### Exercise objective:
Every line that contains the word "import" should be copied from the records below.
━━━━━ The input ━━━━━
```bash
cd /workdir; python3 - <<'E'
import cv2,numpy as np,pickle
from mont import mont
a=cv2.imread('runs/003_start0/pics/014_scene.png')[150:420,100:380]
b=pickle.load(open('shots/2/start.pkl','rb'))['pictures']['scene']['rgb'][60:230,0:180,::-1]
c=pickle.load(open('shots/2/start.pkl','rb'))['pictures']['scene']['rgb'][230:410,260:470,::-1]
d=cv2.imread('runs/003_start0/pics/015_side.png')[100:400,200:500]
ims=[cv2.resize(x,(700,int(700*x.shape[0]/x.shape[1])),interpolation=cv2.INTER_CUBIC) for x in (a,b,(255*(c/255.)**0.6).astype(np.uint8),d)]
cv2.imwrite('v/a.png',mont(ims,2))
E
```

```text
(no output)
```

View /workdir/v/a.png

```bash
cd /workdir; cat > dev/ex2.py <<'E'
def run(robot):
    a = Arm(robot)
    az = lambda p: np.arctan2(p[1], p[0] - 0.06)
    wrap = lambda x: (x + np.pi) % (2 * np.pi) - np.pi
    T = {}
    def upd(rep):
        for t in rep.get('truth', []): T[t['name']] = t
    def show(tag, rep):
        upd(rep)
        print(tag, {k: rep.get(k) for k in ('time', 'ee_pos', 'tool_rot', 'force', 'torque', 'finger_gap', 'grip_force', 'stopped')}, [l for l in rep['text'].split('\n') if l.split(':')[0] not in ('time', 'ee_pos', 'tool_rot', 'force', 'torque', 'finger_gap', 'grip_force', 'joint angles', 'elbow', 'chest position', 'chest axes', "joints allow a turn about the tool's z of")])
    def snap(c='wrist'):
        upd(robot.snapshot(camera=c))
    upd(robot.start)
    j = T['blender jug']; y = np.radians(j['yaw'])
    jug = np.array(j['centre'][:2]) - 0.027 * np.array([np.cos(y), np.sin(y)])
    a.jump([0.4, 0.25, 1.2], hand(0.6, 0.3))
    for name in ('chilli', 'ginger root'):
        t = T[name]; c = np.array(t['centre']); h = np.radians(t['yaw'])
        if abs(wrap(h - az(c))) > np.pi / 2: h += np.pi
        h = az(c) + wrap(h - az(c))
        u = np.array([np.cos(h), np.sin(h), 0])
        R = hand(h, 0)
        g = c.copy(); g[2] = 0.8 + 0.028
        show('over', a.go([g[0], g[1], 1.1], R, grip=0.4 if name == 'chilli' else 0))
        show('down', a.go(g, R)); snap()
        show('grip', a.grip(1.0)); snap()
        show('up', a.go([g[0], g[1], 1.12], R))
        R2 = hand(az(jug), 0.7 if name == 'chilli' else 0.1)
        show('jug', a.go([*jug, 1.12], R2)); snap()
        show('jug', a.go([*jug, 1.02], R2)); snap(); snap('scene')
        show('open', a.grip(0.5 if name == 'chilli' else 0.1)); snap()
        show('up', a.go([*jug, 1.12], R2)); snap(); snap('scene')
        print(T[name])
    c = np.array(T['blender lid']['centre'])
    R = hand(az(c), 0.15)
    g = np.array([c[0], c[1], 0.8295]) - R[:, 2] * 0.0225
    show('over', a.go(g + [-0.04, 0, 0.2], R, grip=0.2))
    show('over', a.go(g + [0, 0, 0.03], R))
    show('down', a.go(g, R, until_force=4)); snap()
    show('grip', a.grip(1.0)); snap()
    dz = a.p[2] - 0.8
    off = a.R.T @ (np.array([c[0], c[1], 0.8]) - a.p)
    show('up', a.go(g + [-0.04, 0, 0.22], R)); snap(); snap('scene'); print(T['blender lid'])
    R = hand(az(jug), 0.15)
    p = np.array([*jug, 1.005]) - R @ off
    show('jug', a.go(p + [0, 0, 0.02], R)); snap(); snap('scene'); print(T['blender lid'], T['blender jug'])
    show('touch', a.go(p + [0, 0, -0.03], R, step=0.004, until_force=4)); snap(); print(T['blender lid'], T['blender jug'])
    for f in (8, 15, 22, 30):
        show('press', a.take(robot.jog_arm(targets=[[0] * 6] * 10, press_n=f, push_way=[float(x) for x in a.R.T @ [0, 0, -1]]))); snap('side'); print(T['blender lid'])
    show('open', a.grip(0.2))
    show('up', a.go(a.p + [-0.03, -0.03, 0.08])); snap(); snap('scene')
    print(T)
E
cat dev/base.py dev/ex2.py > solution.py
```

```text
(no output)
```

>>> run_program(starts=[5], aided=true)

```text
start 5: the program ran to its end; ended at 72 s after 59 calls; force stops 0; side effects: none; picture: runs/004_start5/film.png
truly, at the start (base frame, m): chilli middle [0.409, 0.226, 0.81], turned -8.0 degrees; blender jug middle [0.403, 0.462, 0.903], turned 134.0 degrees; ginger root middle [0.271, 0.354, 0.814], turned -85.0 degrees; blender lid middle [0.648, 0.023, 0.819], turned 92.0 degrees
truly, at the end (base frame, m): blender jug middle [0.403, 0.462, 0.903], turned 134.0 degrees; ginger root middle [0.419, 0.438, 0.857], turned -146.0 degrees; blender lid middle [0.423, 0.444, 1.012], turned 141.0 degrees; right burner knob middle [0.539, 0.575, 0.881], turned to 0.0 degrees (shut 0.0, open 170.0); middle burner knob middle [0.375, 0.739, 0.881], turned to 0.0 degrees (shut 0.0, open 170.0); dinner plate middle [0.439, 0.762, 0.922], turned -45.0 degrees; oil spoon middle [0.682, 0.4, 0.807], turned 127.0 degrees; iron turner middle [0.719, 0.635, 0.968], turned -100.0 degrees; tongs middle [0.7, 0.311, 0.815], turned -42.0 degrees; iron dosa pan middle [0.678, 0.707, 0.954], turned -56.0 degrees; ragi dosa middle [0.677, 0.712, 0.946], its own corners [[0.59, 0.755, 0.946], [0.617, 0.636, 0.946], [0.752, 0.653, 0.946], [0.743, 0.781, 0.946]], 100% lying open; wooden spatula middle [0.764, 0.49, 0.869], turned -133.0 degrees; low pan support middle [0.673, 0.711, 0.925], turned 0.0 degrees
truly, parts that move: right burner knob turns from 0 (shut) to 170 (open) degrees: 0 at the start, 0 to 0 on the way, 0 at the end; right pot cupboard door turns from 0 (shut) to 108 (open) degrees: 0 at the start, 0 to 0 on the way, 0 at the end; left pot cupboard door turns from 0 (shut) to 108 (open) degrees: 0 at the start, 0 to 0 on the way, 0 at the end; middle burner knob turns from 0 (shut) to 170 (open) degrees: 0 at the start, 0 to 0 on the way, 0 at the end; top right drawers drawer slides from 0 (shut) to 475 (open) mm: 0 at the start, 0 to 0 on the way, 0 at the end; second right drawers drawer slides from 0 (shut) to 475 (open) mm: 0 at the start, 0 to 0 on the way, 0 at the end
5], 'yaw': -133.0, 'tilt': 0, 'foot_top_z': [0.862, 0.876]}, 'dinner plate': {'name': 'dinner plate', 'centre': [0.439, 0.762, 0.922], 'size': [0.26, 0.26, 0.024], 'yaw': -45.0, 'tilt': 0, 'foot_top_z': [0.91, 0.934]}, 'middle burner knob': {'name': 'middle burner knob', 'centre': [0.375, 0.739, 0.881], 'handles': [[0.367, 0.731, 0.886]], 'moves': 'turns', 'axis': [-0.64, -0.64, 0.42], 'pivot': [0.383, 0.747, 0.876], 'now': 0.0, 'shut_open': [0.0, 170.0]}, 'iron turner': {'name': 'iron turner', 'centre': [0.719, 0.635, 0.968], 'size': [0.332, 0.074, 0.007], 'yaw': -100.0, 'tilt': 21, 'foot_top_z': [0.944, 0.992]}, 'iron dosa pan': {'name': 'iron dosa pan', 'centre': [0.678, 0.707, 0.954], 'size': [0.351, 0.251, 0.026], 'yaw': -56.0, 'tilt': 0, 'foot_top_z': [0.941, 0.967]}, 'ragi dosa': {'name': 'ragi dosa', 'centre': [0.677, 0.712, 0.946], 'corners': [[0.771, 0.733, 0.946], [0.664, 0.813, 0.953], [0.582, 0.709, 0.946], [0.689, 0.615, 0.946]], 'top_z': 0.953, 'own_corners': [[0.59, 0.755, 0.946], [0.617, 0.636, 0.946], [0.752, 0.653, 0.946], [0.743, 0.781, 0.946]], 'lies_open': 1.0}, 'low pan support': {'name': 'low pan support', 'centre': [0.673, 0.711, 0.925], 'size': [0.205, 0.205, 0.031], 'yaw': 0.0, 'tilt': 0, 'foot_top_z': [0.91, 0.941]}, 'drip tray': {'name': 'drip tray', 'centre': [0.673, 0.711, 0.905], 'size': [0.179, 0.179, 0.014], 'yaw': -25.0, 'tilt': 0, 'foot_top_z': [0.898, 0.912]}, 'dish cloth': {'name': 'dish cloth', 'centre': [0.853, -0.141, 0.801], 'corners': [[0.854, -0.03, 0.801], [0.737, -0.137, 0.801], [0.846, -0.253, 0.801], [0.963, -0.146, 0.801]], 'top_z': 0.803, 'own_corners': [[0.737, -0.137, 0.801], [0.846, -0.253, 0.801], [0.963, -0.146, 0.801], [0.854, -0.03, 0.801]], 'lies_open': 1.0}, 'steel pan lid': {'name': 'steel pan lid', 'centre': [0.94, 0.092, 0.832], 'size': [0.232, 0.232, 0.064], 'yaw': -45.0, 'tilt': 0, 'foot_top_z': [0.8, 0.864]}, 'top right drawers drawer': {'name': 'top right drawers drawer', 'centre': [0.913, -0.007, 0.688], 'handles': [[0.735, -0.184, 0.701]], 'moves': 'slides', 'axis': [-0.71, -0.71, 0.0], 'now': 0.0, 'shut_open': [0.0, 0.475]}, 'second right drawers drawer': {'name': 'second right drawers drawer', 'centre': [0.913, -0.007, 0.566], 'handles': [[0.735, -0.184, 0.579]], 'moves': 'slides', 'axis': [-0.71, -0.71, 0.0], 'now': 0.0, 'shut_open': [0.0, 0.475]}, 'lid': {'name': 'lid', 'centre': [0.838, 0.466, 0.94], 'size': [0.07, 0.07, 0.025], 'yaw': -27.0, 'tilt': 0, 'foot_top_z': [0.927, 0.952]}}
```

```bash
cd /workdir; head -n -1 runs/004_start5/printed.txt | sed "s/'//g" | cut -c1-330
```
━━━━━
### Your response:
import cv2,numpy as np,pickle
from mont import mont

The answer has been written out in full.